Джульет тяжело вздохнула и спросила в наступившей тишине:
– Фредерик, как ты думаешь, Нед Хорнер уничтожил свою картину? Как ты думаешь, он сжег «Сад утрат и надежд»?
– Почему ты спрашиваешь меня об этом?
– Я и сама не знаю. Просто у меня возникает странное ощущение, когда я вхожу в дом. Я изучала его творчество почти всю взрослую жизнь, но никогда не жила в доме самостоятельно. То, что он сделал. Со своей семьей. – Они взглянули друг на друга. – Знаешь, я не могу это объяснить. Но не думаю, что он мог бы так поступить. Просто не думаю. Грэнди тоже не верит. Вернее, не верила.
– Я согласен с тобой и с твоей бабушкой. Иногда я тоже не верю, что он был способен уничтожить ее. В конце концов, там он с поразительной точностью написал своих детей. И он потерял их. Он потерял все. – Фредерик отодвинул от себя чай. – Где же тогда она?
– Не знаю, – ответила Джульет. – В том-то и дело.
Ее слова негромко прозвучали в тишине комнаты, набитой вещами из прошлого.
1893. Март
Разговорчивый кэбмен обещал довезти ее до коттеджа, но засомневался, когда они подъехали к Хэм-Коммон.
– Шибко узко у пруда, – заявил он, качая головой. – Грязюка вона какая. Коль я спущусь с горы, лошадки не втащат меня обратно. Ссажу-ка вас тута, и вы пройдете пешим манером. Прогуляетесь по свежему воздуху, пользительно это. – Он помог Мэри выйти из кэба и выжидающе уставился на нее. Она опустила глаза и туже запахнула старую мамину шаль. У нее не было денег на чаевые, и он уехал, недовольно бормоча. Впрочем, Мэри мгновенно забыла о нем; наконец-то, наконец-то после стольких лет у нее было легко и радостно на сердце.
Там, впереди, всего в нескольких сотнях ярдов ее ждала Лидди, она была там! И хотя эта местность была ей совершенно не знакома, там был дом ее сестры. Значит, ей там все понравится. Над ее головой сиял голубой купол мартовского неба, кое-где еще белели снежные пятна, но на опушке перелеска, обрамлявшего общинный выгон, уже отважно цвели первые нарциссы. Дорога в самом деле раскисла, и Мэри пришлось идти по сырой траве, спотыкаясь и поскальзываясь, под ледяным ветром, обжигавшим лицо. Холодная, сырая зима все еще не желала отступать.

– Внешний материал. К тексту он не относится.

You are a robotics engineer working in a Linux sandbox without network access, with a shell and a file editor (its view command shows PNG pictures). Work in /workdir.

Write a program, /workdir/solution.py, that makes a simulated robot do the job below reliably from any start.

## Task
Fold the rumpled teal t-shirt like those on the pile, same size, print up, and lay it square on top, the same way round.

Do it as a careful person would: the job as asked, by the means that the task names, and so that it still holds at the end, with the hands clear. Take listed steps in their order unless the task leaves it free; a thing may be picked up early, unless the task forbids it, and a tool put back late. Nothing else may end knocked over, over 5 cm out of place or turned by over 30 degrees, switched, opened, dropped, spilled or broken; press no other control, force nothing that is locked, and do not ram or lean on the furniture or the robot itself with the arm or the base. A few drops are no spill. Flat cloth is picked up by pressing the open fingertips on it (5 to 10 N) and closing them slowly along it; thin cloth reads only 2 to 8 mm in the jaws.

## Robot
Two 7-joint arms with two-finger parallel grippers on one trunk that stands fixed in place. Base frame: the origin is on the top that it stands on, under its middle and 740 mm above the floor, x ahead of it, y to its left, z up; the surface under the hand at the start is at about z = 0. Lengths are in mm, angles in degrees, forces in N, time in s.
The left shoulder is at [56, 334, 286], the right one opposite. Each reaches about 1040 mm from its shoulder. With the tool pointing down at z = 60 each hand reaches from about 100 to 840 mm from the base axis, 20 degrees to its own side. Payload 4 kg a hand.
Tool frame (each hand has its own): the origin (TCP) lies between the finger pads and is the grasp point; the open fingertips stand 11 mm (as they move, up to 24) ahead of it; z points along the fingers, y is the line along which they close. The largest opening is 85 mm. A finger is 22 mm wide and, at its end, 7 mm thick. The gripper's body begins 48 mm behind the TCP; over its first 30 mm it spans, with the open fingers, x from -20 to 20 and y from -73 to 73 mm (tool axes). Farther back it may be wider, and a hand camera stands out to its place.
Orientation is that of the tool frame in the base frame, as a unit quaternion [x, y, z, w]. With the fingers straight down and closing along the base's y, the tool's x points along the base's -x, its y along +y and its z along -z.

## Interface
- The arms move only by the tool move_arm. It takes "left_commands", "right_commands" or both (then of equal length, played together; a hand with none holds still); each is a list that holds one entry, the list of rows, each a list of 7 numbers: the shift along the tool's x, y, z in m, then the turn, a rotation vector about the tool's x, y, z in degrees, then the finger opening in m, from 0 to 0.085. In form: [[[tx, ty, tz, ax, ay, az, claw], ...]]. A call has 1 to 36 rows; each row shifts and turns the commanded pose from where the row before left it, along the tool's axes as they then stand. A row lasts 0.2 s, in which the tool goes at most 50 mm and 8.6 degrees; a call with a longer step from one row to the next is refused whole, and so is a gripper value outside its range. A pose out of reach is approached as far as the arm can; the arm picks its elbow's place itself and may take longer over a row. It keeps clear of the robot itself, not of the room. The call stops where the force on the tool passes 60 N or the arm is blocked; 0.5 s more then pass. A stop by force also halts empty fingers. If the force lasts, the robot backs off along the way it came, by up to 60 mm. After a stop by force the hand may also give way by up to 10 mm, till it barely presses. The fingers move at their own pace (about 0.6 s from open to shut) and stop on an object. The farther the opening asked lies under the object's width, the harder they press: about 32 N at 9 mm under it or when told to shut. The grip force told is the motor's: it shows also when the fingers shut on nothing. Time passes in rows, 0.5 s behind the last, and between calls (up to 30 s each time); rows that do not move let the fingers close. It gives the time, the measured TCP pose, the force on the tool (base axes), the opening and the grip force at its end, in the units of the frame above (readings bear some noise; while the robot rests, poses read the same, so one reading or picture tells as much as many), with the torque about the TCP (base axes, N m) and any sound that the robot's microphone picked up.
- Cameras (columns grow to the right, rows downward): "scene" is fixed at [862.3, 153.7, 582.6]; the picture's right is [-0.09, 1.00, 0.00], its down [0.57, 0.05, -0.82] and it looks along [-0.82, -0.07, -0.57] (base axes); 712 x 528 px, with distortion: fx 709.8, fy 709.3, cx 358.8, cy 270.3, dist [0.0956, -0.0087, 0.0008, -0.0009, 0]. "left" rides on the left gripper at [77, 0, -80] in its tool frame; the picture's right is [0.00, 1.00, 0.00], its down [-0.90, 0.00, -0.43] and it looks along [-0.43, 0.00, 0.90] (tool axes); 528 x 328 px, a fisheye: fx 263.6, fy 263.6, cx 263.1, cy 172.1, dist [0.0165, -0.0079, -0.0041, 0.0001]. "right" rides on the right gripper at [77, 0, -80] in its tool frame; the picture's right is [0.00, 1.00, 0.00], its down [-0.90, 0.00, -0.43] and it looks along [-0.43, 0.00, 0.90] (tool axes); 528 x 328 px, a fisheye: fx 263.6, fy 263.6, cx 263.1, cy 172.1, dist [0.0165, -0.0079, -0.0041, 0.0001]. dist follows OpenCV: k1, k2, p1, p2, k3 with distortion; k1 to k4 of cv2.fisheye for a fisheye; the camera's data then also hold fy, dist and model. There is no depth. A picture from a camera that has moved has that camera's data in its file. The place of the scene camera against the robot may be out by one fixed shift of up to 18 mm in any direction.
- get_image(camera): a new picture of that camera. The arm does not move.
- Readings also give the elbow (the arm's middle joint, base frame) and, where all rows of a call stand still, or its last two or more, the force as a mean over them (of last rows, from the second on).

Впереди Мэри видела неопрятный деревенский пруд, цепочку крестьянских домов и, немного в стороне, две маленькие постройки из красного кирпича, старинные надвратные дома возле Хэм-Хауса. Та, что слева, была темной, облезлой, с выбитыми окнами. Но в другой обнаруживались признаки жизни; над высокой трубой поднималась черная спираль дыма. Мэри крепко сжала саквояж маленькой рукой в перчатке. У нее щекотало под ложечкой. Сейчас она увидит свою милую сестру, которую любила больше всего на свете. Увидит впервые после ее венчания.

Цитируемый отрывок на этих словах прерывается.